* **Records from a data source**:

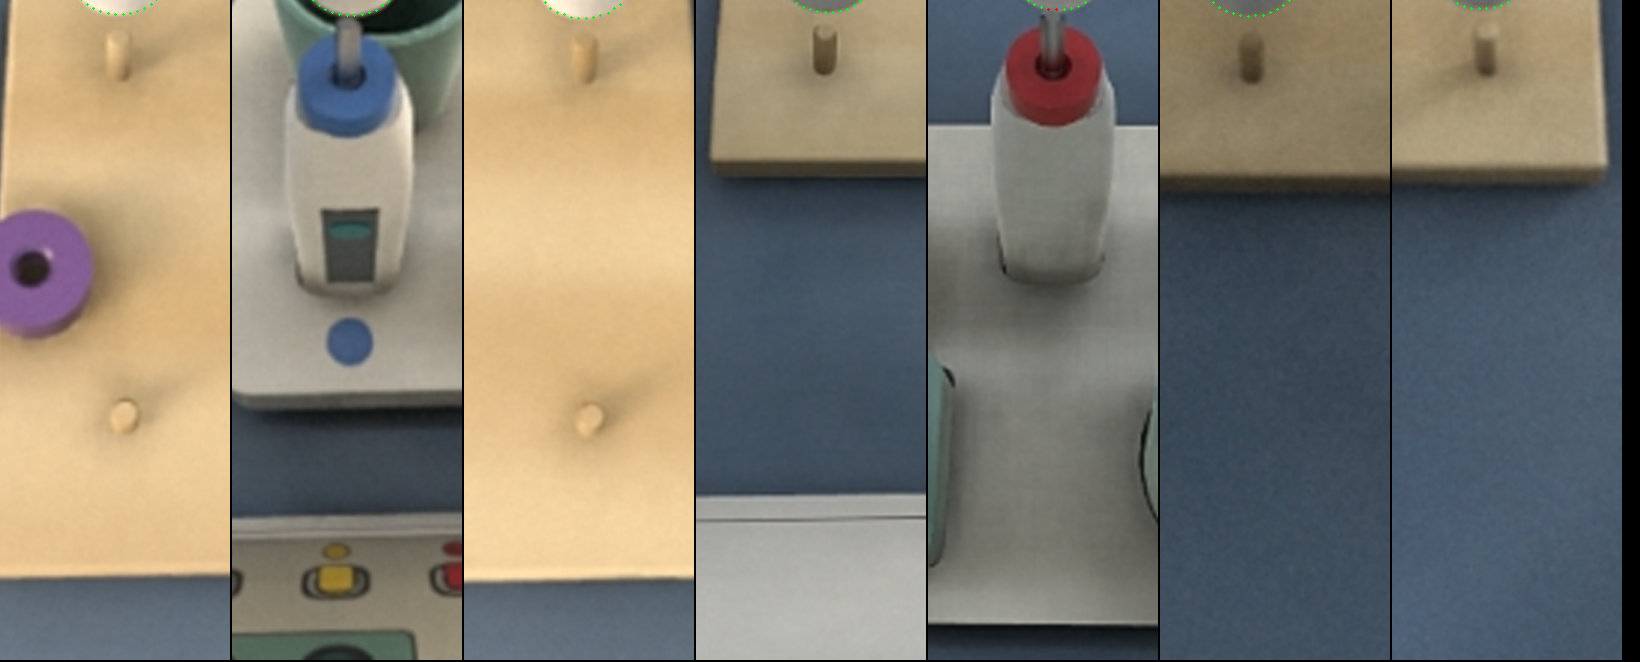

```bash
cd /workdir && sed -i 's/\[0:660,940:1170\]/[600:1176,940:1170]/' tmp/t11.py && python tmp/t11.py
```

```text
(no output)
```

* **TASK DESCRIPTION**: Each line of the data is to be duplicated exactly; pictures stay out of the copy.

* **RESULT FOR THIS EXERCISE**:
```bash
cd /workdir && sed -i 's/\[0:660,940:1170\]/[600:1176,940:1170]/' tmp/t11.py && python tmp/t11.py
```

```text
(no output)
```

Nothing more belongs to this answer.